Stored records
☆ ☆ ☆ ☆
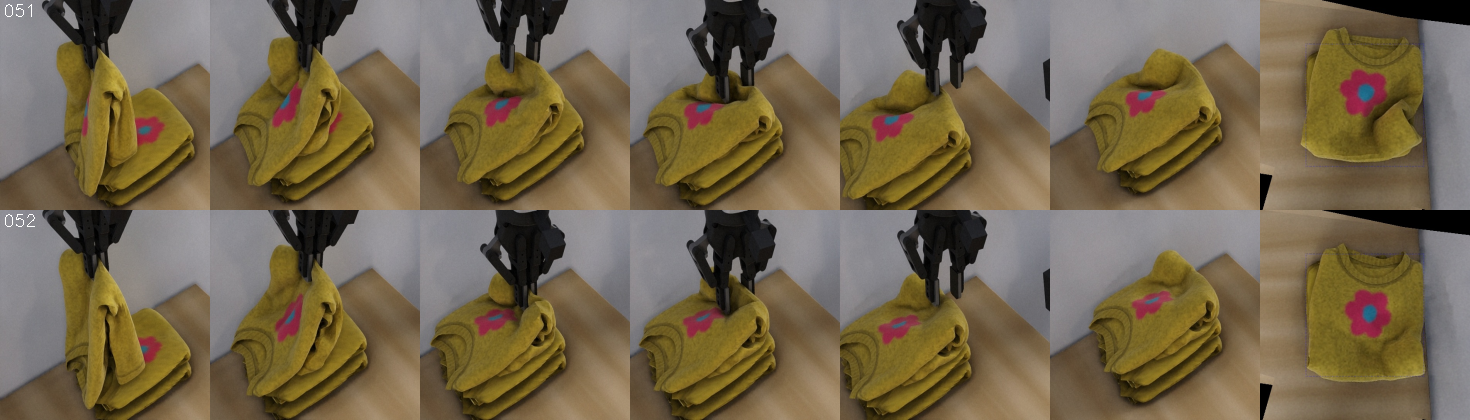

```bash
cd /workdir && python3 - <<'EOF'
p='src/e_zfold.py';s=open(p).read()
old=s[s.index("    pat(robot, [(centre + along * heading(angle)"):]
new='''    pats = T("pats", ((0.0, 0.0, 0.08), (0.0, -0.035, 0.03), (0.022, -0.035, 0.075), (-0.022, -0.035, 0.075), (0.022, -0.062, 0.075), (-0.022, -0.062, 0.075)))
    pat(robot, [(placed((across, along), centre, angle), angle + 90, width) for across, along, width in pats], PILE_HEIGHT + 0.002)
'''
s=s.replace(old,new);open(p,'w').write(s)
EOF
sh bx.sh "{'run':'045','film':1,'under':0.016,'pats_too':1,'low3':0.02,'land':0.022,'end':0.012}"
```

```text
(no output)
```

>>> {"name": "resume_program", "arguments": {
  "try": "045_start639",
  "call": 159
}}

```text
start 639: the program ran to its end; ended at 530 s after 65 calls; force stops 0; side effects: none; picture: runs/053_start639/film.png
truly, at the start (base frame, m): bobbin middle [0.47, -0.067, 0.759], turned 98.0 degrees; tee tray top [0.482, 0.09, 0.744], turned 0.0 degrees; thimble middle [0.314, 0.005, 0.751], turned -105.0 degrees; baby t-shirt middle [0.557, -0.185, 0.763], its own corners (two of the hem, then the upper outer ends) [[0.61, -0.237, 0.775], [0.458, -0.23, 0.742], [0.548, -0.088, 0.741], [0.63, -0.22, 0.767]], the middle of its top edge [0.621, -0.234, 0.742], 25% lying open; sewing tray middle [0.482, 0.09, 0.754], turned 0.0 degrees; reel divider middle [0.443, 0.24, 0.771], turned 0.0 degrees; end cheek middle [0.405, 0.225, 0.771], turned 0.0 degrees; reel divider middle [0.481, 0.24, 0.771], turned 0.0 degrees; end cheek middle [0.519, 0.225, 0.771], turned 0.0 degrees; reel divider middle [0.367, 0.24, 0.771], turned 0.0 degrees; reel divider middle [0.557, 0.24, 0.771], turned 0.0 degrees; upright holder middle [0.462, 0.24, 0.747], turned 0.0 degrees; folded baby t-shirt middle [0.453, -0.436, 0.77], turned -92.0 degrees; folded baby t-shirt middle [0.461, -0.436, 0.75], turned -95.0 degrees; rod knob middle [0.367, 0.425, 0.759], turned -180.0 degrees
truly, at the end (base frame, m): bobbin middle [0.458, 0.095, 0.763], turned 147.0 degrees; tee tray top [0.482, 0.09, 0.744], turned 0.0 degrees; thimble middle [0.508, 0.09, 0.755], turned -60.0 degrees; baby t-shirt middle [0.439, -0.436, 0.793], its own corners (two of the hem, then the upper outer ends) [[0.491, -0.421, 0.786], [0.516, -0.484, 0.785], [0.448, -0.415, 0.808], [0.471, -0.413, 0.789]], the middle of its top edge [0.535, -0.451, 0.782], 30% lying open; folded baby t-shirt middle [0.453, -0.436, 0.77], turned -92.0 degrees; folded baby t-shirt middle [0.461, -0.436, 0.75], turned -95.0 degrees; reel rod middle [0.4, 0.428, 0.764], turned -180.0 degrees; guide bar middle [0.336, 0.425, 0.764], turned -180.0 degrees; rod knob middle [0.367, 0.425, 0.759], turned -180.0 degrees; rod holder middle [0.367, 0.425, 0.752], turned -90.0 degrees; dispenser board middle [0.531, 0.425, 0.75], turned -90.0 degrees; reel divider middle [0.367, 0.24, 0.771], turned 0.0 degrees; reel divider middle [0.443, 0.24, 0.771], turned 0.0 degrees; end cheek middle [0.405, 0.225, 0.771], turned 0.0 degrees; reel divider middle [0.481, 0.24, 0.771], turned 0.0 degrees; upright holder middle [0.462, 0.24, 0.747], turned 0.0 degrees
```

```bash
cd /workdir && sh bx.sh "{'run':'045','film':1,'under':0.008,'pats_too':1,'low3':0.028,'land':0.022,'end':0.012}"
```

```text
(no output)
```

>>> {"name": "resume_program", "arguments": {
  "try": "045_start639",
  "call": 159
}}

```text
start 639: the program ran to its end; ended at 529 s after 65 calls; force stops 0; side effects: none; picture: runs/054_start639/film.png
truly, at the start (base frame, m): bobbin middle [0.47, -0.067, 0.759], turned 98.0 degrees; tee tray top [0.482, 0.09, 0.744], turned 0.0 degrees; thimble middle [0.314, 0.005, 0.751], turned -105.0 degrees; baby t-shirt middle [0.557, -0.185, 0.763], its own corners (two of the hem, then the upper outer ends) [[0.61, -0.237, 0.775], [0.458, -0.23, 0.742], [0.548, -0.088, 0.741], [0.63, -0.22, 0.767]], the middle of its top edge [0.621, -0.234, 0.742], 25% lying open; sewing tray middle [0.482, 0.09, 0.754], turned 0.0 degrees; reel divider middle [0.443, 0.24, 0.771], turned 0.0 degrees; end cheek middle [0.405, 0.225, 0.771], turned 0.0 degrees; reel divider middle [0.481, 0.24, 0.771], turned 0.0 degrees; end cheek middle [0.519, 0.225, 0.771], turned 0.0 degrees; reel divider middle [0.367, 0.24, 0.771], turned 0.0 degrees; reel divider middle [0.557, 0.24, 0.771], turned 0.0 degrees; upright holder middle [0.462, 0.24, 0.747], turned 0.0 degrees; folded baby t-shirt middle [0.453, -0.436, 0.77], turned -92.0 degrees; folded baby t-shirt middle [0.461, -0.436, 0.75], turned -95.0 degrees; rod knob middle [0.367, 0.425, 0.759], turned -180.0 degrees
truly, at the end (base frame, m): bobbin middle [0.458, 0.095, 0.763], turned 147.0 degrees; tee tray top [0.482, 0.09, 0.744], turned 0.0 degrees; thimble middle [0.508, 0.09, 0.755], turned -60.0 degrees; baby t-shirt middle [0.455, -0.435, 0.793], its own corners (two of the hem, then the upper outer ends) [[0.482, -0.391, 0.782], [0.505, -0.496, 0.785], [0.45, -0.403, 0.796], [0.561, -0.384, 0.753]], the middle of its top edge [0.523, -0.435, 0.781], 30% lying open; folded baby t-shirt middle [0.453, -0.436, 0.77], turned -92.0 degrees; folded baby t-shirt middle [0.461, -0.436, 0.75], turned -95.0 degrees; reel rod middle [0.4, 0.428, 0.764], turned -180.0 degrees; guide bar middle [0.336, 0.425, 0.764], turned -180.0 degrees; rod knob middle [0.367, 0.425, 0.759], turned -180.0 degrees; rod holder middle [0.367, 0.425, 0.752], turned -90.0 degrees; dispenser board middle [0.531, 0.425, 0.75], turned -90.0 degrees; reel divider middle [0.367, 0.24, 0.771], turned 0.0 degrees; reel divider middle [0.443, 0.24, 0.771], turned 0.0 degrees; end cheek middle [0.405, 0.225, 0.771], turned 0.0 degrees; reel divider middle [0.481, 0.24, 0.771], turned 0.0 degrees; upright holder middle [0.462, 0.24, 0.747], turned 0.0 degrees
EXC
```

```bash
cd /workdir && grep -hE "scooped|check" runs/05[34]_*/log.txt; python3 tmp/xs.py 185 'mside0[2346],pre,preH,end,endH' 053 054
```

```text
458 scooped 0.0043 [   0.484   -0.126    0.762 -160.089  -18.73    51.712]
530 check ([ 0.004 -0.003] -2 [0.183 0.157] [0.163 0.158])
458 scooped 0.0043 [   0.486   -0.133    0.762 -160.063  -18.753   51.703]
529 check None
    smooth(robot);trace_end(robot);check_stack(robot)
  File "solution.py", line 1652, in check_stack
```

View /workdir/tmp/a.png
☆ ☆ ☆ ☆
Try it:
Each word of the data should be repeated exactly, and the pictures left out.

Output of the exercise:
```bash
cd /workdir && python3 - <<'EOF'
p='src/e_zfold.py';s=open(p).read()
old=s[s.index("    pat(robot, [(centre + along * heading(angle)"):]
new='''    pats = T("pats", ((0.0, 0.0, 0.08), (0.0, -0.035, 0.03), (0.022, -0.035, 0.075), (-0.022, -0.035, 0.075), (0.022, -0.062, 0.075), (-0.022, -0.062, 0.075)))
    pat(robot, [(placed((across, along), centre, angle), angle + 90, width) for across, along, width in pats], PILE_HEIGHT + 0.002)
'''
s=s.replace(old,new);open(p,'w').write(s)
EOF
sh bx.sh "{'run':'045','film':1,'under':0.016,'pats_too':1,'low3':0.02,'land':0.022,'end':0.012}"
```

```text
(no output)
```

>>> {"name": "resume_program", "arguments": {
  "try": "045_start639",
  "call": 159
}}

```text
start 639: the program ran to its end; ended at 530 s after 65 calls; force stops 0; side effects: none; picture: runs/053_start639/film.png
truly, at the start (base frame, m): bobbin middle [0.47, -0.067, 0.759], turned 98.0 degrees; tee tray top [0.482, 0.09, 0.744], turned 0.0 degrees; thimble middle [0.314, 0.005, 0.751], turned -105.0 degrees; baby t-shirt middle [0.557, -0.185, 0.763], its own corners (two of the hem, then the upper outer ends) [[0.61, -0.237, 0.775], [0.458, -0.23, 0.742], [0.548, -0.088, 0.741], [0.63, -0.22, 0.767]], the middle of its top edge [0.621, -0.234, 0.742], 25% lying open; sewing tray middle [0.482, 0.09, 0.754], turned 0.0 degrees; reel divider middle [0.443, 0.24, 0.771], turned 0.0 degrees; end cheek middle [0.405, 0.225, 0.771], turned 0.0 degrees; reel divider middle [0.481, 0.24, 0.771], turned 0.0 degrees; end cheek middle [0.519, 0.225, 0.771], turned 0.0 degrees; reel divider middle [0.367, 0.24, 0.771], turned 0.0 degrees; reel divider middle [0.557, 0.24, 0.771], turned 0.0 degrees; upright holder middle [0.462, 0.24, 0.747], turned 0.0 degrees; folded baby t-shirt middle [0.453, -0.436, 0.77], turned -92.0 degrees; folded baby t-shirt middle [0.461, -0.436, 0.75], turned -95.0 degrees; rod knob middle [0.367, 0.425, 0.759], turned -180.0 degrees
truly, at the end (base frame, m): bobbin middle [0.458, 0.095, 0.763], turned 147.0 degrees; tee tray top [0.482, 0.09, 0.744], turned 0.0 degrees; thimble middle [0.508, 0.09, 0.755], turned -60.0 degrees; baby t-shirt middle [0.439, -0.436, 0.793], its own corners (two of the hem, then the upper outer ends) [[0.491, -0.421, 0.786], [0.516, -0.484, 0.785], [0.448, -0.415, 0.808], [0.471, -0.413, 0.789]], the middle of its top edge [0.535, -0.451, 0.782], 30% lying open; folded baby t-shirt middle [0.453, -0.436, 0.77], turned -92.0 degrees; folded baby t-shirt middle [0.461, -0.436, 0.75], turned -95.0 degrees; reel rod middle [0.4, 0.428, 0.764], turned -180.0 degrees; guide bar middle [0.336, 0.425, 0.764], turned -180.0 degrees; rod knob middle [0.367, 0.425, 0.759], turned -180.0 degrees; rod holder middle [0.367, 0.425, 0.752], turned -90.0 degrees; dispenser board middle [0.531, 0.425, 0.75], turned -90.0 degrees; reel divider middle [0.367, 0.24, 0.771], turned 0.0 degrees; reel divider middle [0.443, 0.24, 0.771], turned 0.0 degrees; end cheek middle [0.405, 0.225, 0.771], turned 0.0 degrees; reel divider middle [0.481, 0.24, 0.771], turned 0.0 degrees; upright holder middle [0.462, 0.24, 0.747], turned 0.0 degrees
```

```bash
cd /workdir && sh bx.sh "{'run':'045','film':1,'under':0.008,'pats_too':1,'low3':0.028,'land':0.022,'end':0.012}"
```

```text
(no output)
```

>>> {"name": "resume_program", "arguments": {
  "try": "045_start639",
  "call": 159
}}

```text
start 639: the program ran to its end; ended at 529 s after 65 calls; force stops 0; side effects: none; picture: runs/054_start639/film.png
truly, at the start (base frame, m): bobbin middle [0.47, -0.067, 0.759], turned 98.0 degrees; tee tray top [0.482, 0.09, 0.744], turned 0.0 degrees; thimble middle [0.314, 0.005, 0.751], turned -105.0 degrees; baby t-shirt middle [0.557, -0.185, 0.763], its own corners (two of the hem, then the upper outer ends) [[0.61, -0.237, 0.775], [0.458, -0.23, 0.742], [0.548, -0.088, 0.741], [0.63, -0.22, 0.767]], the middle of its top edge [0.621, -0.234, 0.742], 25% lying open; sewing tray middle [0.482, 0.09, 0.754], turned 0.0 degrees; reel divider middle [0.443, 0.24, 0.771], turned 0.0 degrees; end cheek middle [0.405, 0.225, 0.771], turned 0.0 degrees; reel divider middle [0.481, 0.24, 0.771], turned 0.0 degrees; end cheek middle [0.519, 0.225, 0.771], turned 0.0 degrees; reel divider middle [0.367, 0.24, 0.771], turned 0.0 degrees; reel divider middle [0.557, 0.24, 0.771], turned 0.0 degrees; upright holder middle [0.462, 0.24, 0.747], turned 0.0 degrees; folded baby t-shirt middle [0.453, -0.436, 0.77], turned -92.0 degrees; folded baby t-shirt middle [0.461, -0.436, 0.75], turned -95.0 degrees; rod knob middle [0.367, 0.425, 0.759], turned -180.0 degrees
truly, at the end (base frame, m): bobbin middle [0.458, 0.095, 0.763], turned 147.0 degrees; tee tray top [0.482, 0.09, 0.744], turned 0.0 degrees; thimble middle [0.508, 0.09, 0.755], turned -60.0 degrees; baby t-shirt middle [0.455, -0.435, 0.793], its own corners (two of the hem, then the upper outer ends) [[0.482, -0.391, 0.782], [0.505, -0.496, 0.785], [0.45, -0.403, 0.796], [0.561, -0.384, 0.753]], the middle of its top edge [0.523, -0.435, 0.781], 30% lying open; folded baby t-shirt middle [0.453, -0.436, 0.77], turned -92.0 degrees; folded baby t-shirt middle [0.461, -0.436, 0.75], turned -95.0 degrees; reel rod middle [0.4, 0.428, 0.764], turned -180.0 degrees; guide bar middle [0.336, 0.425, 0.764], turned -180.0 degrees; rod knob middle [0.367, 0.425, 0.759], turned -180.0 degrees; rod holder middle [0.367, 0.425, 0.752], turned -90.0 degrees; dispenser board middle [0.531, 0.425, 0.75], turned -90.0 degrees; reel divider middle [0.367, 0.24, 0.771], turned 0.0 degrees; reel divider middle [0.443, 0.24, 0.771], turned 0.0 degrees; end cheek middle [0.405, 0.225, 0.771], turned 0.0 degrees; reel divider middle [0.481, 0.24, 0.771], turned 0.0 degrees; upright holder middle [0.462, 0.24, 0.747], turned 0.0 degrees
EXC
```

```bash
cd /workdir && grep -hE "scooped|check" runs/05[34]_*/log.txt; python3 tmp/xs.py 185 'mside0[2346],pre,preH,end,endH' 053 054
```

```text
458 scooped 0.0043 [   0.484   -0.126    0.762 -160.089  -18.73    51.712]
530 check ([ 0.004 -0.003] -2 [0.183 0.157] [0.163 0.158])
458 scooped 0.0043 [   0.486   -0.133    0.762 -160.063  -18.753   51.703]
529 check None
    smooth(robot);trace_end(robot);check_stack(robot)
  File "solution.py", line 1652, in check_stack
```

View /workdir/tmp/a.png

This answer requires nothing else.